What Happens Without Treatment
About 90% of NMOSD patients have a relapsing course, meaning attacks recur over time. Half experience their first relapse within a year, and 90% relapse within five years. Each attack carries the risk of permanent damage, and unlike MS, recovery between attacks is often incomplete. Without treatment, 50% of patients with relapsing NMOSD become blind in one or both eyes or need assistance walking within five years.
Treating Acute Attacks
When an attack occurs, the immediate goal is to stop the inflammation and limit permanent damage. The first-line treatment is high-dose intravenous corticosteroids, which broadly suppress the immune response. If symptoms don’t improve, or if the attack is severe, plasma exchange (plasmapheresis) is used. This process filters the blood to physically remove the harmful antibodies. A typical course involves five to seven sessions over 10 to 14 days, done daily or every other day.
Preventing Future Attacks
Long-term treatment focuses on preventing relapses, and this is where treatment has been transformed in recent years. Four targeted biologic therapies are now FDA-approved specifically for aquaporin-4 antibody-positive NMOSD, each blocking a different step in the inflammatory chain.

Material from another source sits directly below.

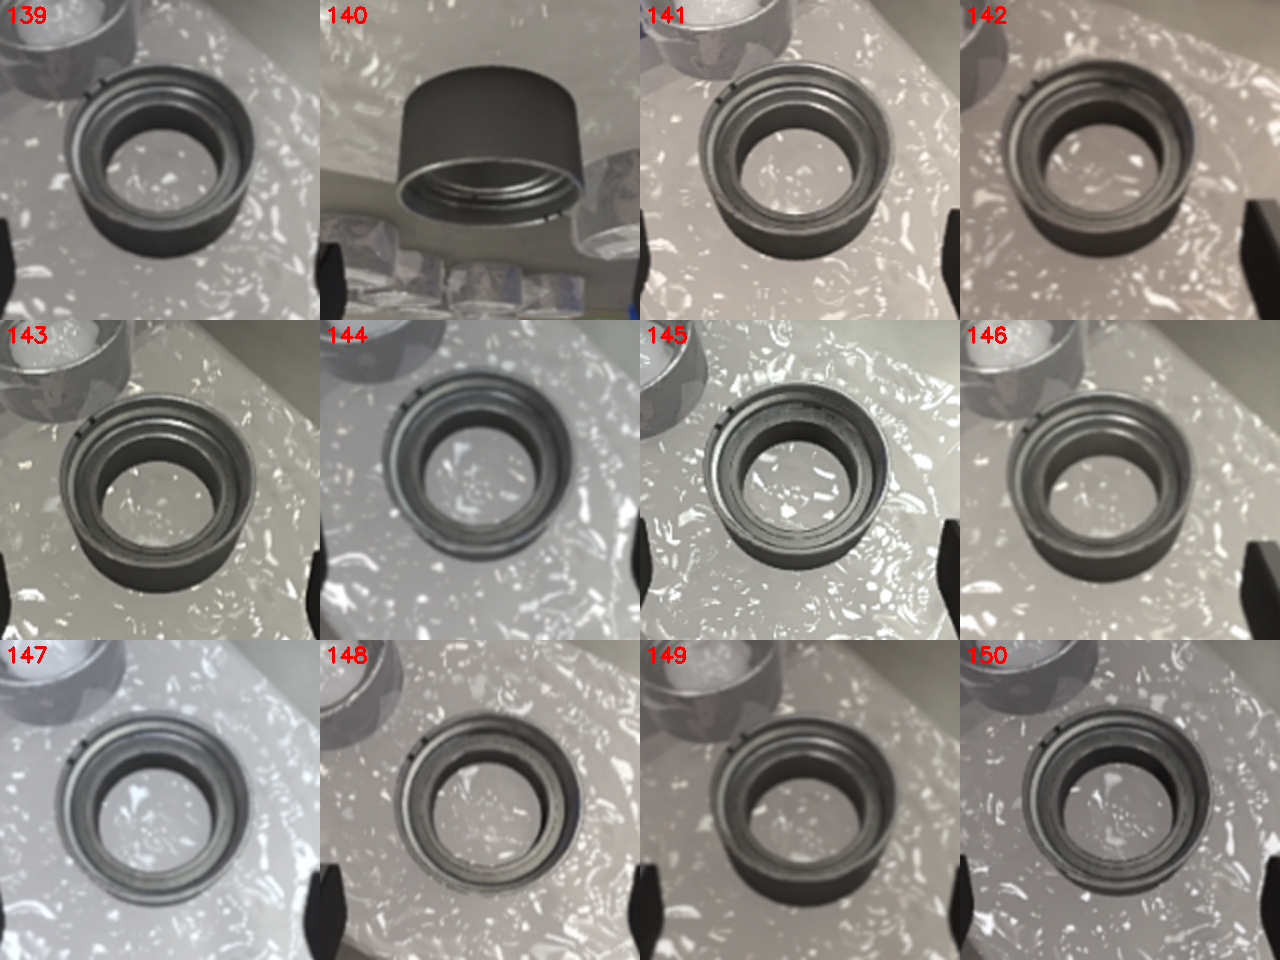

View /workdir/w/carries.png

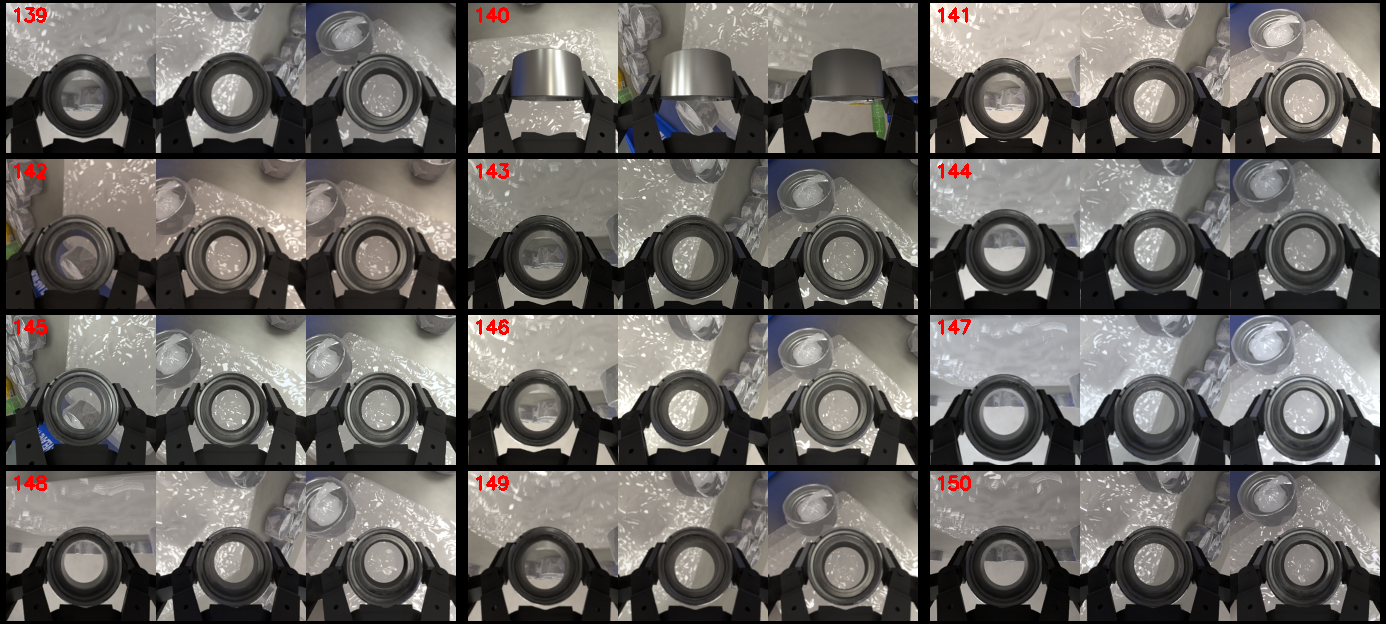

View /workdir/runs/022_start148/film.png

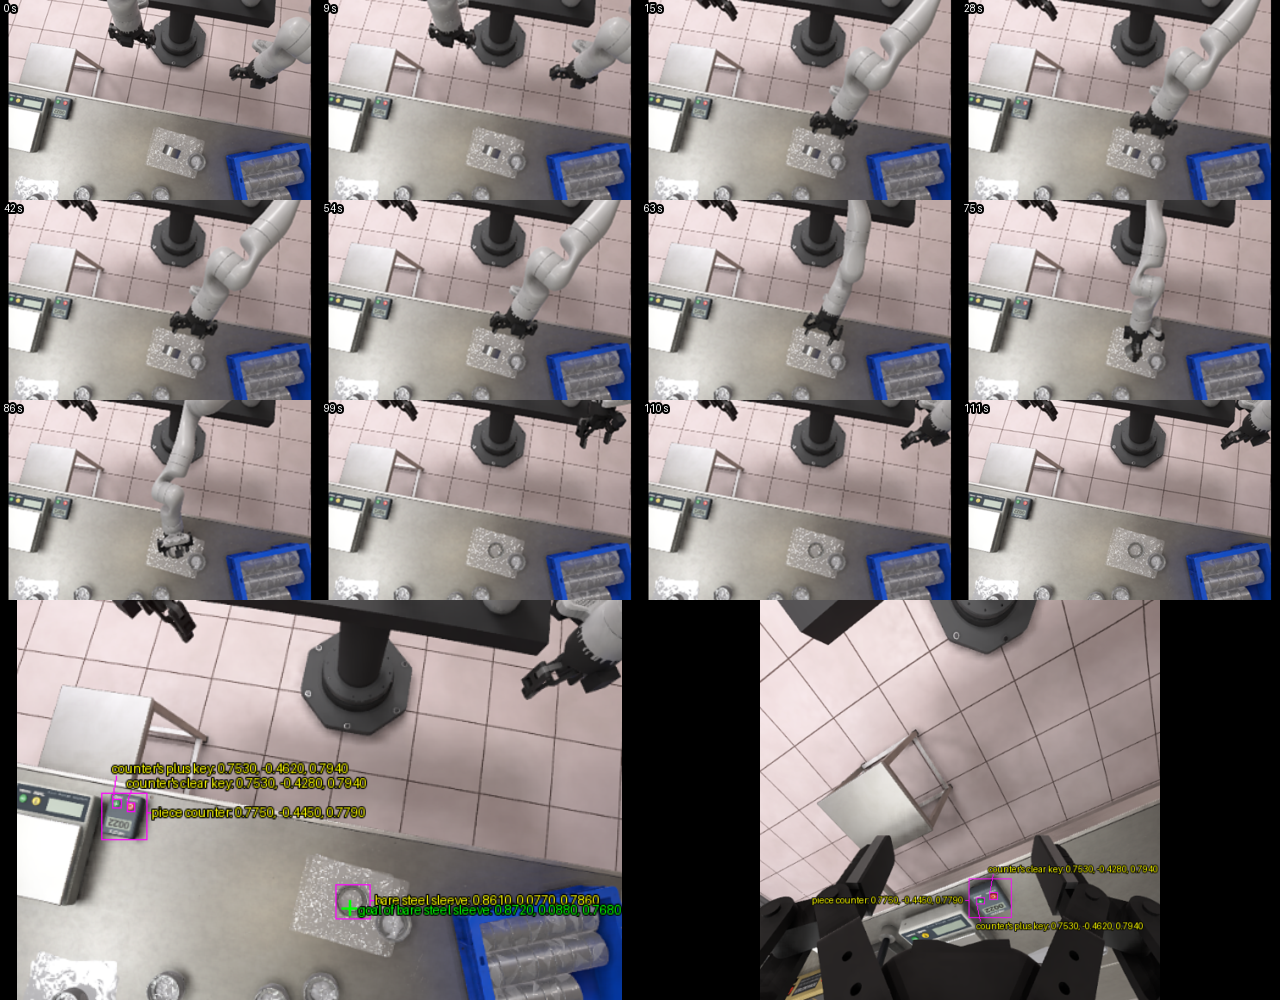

Two of these therapies block complement protein C5, the same immune component that punches holes in astrocytes during an attack. In clinical trials, one reduced attacks by 94% compared to placebo, and the other, a longer-acting version, eliminated relapses entirely over a median follow-up of about 18 months, representing a 98.6% reduction in relapse risk.
A third option depletes B cells, the immune cells that produce the harmful antibodies, and reduced relapse risk by 77% overall and 79% in aquaporin-4 antibody-positive patients. The fourth blocks a signaling molecule called IL-6 that drives inflammation, reducing relapses by 74 to 79% in aquaporin-4 antibody-positive patients depending on whether it was used alone or alongside other immunosuppressants.
These therapies represent a major shift. Before their approval, doctors relied on general immunosuppressants borrowed from other conditions. The targeted drugs are more effective and, for many patients, have made the disease manageable in a way that was not possible a decade ago. All four are specifically approved for people who test positive for aquaporin-4 antibodies, and treatment decisions for antibody-negative patients remain more complex.